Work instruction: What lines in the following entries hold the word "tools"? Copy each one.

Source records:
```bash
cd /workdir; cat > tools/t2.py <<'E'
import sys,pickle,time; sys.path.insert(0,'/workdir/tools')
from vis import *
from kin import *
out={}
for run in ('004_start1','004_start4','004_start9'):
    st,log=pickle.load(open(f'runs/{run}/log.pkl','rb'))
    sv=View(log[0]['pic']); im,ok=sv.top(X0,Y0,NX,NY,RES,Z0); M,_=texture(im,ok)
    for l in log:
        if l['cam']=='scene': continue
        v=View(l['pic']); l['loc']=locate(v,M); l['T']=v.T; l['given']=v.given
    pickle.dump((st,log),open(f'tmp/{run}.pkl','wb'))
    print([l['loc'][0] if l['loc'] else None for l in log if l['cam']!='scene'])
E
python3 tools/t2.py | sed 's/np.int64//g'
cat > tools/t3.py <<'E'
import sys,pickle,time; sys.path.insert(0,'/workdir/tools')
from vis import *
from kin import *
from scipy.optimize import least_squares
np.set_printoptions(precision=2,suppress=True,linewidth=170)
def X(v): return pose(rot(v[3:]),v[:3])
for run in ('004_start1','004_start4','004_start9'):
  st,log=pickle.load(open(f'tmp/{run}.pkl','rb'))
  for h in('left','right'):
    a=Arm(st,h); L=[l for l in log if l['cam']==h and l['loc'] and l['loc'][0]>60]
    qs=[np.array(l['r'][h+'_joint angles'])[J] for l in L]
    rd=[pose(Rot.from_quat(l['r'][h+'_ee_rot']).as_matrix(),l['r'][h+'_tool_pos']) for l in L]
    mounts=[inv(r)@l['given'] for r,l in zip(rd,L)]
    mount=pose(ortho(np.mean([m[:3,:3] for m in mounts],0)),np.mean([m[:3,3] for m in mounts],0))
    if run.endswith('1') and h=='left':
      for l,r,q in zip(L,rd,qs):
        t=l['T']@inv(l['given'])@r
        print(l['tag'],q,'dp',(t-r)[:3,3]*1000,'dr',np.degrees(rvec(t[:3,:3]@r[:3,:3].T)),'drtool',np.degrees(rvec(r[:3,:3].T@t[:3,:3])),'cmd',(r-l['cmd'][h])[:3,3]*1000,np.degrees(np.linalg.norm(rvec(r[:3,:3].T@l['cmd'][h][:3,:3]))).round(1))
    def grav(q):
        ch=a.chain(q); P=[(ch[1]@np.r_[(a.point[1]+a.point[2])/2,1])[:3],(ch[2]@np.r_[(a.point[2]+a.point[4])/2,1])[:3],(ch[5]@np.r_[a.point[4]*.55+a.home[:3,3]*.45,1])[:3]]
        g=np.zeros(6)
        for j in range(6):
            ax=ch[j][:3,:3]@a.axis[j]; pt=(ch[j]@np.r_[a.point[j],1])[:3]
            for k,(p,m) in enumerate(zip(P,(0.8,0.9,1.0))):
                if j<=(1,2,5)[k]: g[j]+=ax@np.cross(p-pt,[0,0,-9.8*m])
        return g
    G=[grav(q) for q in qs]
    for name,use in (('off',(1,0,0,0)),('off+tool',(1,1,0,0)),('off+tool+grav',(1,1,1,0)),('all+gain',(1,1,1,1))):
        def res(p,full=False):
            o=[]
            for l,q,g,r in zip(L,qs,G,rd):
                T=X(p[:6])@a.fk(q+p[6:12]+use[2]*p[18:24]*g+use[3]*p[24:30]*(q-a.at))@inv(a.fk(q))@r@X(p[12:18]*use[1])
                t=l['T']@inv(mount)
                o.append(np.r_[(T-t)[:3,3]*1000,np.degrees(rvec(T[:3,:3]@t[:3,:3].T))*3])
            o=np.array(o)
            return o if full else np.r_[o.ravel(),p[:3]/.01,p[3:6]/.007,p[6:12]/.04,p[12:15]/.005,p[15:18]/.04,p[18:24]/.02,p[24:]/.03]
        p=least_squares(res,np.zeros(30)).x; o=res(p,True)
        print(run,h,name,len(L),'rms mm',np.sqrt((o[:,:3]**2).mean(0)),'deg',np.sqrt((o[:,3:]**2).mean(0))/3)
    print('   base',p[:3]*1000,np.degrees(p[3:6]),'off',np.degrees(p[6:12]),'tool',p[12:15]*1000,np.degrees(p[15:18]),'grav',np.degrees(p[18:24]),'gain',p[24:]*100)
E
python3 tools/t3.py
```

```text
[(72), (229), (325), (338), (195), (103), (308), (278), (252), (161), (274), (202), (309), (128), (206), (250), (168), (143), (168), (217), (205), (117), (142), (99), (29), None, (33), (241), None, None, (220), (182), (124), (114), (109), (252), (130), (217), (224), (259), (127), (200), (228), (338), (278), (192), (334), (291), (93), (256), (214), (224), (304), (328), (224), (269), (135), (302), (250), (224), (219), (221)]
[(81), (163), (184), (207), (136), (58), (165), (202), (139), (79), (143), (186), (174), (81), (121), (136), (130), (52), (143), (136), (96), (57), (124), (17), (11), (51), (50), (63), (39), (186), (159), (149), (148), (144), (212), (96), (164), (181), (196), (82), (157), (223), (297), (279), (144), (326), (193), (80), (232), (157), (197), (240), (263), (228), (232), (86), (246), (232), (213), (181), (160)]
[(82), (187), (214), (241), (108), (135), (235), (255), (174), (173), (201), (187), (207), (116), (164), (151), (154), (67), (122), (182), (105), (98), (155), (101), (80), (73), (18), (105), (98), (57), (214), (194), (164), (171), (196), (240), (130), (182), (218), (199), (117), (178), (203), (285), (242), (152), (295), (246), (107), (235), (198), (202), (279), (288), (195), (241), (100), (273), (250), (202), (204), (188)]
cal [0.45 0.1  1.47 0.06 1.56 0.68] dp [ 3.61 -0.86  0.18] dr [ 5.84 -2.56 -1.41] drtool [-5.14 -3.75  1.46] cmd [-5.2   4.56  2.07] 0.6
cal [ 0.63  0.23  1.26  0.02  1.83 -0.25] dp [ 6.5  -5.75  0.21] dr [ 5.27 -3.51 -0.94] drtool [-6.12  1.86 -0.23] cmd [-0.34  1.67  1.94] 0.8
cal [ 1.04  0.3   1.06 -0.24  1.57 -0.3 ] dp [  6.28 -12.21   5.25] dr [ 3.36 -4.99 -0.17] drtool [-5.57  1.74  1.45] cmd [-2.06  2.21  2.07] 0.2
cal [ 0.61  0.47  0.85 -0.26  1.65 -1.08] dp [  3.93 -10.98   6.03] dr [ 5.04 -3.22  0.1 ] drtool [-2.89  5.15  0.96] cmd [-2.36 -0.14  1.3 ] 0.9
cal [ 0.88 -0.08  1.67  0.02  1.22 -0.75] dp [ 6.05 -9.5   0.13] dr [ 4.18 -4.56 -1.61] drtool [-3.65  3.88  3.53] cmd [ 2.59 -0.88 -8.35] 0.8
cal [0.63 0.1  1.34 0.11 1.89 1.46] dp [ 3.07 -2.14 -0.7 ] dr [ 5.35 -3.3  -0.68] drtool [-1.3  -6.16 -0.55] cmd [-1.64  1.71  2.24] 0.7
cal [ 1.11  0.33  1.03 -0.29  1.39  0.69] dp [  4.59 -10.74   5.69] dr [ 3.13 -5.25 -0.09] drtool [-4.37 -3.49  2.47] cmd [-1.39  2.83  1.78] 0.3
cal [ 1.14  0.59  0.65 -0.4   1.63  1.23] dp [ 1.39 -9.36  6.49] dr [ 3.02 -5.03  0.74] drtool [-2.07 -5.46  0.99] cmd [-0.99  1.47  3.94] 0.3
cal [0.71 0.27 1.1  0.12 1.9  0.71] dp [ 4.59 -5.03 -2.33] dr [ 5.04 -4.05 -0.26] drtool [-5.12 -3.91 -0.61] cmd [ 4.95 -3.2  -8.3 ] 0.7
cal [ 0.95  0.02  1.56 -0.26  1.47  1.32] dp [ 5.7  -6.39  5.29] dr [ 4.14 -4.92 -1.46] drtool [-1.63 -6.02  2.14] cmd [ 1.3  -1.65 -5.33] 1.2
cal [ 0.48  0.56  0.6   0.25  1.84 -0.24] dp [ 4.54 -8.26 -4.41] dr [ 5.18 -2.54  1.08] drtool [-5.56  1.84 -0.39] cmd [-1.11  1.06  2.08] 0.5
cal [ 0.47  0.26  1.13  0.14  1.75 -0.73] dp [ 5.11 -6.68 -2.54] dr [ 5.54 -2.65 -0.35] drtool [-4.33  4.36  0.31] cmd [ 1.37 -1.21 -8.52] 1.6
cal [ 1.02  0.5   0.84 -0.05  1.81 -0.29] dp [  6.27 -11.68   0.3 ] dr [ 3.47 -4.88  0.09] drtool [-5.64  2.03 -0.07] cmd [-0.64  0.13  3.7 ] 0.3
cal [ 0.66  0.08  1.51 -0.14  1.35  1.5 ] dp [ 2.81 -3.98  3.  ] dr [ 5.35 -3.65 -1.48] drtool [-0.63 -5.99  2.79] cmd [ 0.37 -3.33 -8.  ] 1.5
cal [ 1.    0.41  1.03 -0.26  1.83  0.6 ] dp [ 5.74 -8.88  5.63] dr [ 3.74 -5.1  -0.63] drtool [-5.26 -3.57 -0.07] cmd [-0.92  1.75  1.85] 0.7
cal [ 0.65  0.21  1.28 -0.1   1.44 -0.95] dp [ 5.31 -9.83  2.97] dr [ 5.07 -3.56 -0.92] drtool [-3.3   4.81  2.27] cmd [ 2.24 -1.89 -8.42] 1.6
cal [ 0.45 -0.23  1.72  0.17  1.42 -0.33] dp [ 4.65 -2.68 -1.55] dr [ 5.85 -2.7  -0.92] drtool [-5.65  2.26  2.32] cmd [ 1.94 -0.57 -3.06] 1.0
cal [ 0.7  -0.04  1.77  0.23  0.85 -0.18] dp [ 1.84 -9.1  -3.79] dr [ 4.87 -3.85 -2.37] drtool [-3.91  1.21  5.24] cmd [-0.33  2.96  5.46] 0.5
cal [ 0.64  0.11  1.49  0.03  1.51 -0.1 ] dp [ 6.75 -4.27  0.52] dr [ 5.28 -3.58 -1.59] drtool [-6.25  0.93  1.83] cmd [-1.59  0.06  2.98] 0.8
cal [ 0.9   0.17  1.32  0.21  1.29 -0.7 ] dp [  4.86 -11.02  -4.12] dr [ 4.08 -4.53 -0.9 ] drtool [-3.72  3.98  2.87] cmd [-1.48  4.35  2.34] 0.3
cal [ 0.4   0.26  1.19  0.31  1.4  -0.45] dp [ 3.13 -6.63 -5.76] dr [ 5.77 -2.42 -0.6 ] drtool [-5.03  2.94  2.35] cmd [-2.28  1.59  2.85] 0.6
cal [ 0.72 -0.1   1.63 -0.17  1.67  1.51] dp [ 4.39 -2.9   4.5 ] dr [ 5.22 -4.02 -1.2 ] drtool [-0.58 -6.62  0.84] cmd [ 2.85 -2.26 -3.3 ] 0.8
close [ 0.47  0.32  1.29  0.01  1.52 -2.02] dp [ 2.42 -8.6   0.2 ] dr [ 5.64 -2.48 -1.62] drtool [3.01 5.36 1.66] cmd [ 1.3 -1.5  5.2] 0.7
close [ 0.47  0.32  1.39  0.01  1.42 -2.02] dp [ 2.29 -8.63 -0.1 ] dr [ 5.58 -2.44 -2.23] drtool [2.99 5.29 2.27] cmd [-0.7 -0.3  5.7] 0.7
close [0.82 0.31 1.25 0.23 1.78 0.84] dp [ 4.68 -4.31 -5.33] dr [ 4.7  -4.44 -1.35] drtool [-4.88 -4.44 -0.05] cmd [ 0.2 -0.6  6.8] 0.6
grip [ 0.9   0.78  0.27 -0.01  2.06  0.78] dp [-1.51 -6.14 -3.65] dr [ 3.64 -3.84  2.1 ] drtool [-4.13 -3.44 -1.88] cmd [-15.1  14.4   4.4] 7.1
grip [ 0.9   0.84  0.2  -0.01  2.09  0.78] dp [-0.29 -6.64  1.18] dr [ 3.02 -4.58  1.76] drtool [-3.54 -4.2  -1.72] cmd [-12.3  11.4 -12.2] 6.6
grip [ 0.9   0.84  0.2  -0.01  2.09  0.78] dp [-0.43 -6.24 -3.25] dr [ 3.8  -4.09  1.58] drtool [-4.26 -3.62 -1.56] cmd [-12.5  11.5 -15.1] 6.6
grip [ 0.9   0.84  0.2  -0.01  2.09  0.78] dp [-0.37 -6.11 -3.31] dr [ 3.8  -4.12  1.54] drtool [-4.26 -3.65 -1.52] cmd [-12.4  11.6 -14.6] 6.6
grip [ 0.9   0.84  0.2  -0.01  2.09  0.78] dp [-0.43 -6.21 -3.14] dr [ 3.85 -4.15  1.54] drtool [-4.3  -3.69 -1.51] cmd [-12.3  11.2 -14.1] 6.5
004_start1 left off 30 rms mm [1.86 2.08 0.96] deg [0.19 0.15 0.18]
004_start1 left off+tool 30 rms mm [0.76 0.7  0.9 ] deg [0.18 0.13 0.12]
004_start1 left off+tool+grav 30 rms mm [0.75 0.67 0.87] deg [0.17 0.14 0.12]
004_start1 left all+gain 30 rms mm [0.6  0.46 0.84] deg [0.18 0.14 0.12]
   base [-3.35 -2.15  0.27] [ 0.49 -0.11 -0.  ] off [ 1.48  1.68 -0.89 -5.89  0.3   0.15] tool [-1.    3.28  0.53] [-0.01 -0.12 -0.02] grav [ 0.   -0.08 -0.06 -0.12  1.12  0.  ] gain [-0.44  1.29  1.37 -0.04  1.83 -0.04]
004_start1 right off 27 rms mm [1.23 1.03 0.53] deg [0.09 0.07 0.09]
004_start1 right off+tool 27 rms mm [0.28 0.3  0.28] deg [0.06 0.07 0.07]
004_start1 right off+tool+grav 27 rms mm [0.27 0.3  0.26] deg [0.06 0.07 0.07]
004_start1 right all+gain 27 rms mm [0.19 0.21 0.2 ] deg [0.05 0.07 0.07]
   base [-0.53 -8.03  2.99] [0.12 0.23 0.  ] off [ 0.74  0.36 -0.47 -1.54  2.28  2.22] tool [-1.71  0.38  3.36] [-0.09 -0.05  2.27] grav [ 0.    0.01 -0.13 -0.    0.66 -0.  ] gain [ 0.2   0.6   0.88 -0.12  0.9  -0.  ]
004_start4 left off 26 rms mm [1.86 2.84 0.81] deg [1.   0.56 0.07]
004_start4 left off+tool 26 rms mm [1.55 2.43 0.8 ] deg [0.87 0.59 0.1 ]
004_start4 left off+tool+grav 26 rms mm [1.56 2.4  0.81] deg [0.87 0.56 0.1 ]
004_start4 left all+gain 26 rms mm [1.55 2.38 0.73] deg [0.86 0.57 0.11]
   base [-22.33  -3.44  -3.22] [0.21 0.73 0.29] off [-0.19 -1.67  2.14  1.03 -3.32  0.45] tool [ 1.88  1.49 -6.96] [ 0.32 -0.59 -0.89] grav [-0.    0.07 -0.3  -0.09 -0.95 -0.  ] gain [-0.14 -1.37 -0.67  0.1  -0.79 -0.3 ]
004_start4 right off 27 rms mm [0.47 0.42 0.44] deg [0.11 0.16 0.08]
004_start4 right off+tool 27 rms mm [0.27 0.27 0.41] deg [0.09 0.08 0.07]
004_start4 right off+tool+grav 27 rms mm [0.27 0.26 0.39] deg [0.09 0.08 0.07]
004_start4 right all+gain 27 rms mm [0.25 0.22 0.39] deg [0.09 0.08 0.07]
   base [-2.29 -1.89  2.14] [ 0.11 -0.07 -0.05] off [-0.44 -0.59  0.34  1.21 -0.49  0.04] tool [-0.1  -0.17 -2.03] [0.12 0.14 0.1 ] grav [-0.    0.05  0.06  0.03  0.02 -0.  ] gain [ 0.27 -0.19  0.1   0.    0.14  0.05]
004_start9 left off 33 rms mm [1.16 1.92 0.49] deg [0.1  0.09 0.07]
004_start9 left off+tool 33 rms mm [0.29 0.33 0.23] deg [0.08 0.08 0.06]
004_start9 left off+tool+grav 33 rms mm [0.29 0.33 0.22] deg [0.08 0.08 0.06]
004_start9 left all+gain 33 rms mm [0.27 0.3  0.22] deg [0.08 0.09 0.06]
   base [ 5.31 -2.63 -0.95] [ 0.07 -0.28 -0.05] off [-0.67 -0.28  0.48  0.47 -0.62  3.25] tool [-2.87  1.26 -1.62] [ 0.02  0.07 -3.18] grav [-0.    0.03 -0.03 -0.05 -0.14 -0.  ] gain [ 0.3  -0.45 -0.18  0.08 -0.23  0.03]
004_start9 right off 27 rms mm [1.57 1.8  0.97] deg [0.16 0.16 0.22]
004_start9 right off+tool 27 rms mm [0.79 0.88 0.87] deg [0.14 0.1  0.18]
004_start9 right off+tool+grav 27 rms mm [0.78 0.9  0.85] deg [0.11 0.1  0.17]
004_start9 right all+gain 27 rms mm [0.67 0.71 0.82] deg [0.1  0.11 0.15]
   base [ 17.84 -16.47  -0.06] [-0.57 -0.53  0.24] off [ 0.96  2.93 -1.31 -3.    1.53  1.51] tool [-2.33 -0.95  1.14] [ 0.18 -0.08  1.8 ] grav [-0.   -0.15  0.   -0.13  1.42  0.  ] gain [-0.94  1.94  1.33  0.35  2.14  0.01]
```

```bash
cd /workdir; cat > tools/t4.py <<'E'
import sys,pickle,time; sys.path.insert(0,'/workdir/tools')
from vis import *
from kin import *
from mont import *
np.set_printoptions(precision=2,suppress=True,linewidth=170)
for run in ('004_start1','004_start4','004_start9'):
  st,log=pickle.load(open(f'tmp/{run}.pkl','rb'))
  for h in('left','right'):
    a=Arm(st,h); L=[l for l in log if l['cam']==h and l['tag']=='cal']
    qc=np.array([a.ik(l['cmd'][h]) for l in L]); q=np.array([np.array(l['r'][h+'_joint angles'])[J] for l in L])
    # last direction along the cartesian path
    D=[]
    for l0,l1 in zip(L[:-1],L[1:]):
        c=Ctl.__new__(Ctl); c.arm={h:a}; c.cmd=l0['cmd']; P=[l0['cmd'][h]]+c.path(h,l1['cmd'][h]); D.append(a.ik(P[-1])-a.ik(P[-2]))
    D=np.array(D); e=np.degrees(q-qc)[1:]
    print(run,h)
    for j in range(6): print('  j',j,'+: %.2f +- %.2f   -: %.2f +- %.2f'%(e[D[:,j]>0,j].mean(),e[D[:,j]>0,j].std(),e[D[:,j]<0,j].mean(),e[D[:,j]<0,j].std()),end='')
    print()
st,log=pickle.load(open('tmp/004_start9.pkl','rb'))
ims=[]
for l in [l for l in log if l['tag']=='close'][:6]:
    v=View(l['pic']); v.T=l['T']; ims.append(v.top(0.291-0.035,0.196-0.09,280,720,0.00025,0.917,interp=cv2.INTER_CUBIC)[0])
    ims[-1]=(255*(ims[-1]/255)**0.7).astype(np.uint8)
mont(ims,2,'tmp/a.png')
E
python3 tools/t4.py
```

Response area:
cd /workdir; cat > tools/t2.py <<'E'
import sys,pickle,time; sys.path.insert(0,'/workdir/tools')
python3 tools/t2.py | sed 's/np.int64//g'
cat > tools/t3.py <<'E'
import sys,pickle,time; sys.path.insert(0,'/workdir/tools')
python3 tools/t3.py
cd /workdir; cat > tools/t4.py <<'E'
import sys,pickle,time; sys.path.insert(0,'/workdir/tools')
python3 tools/t4.py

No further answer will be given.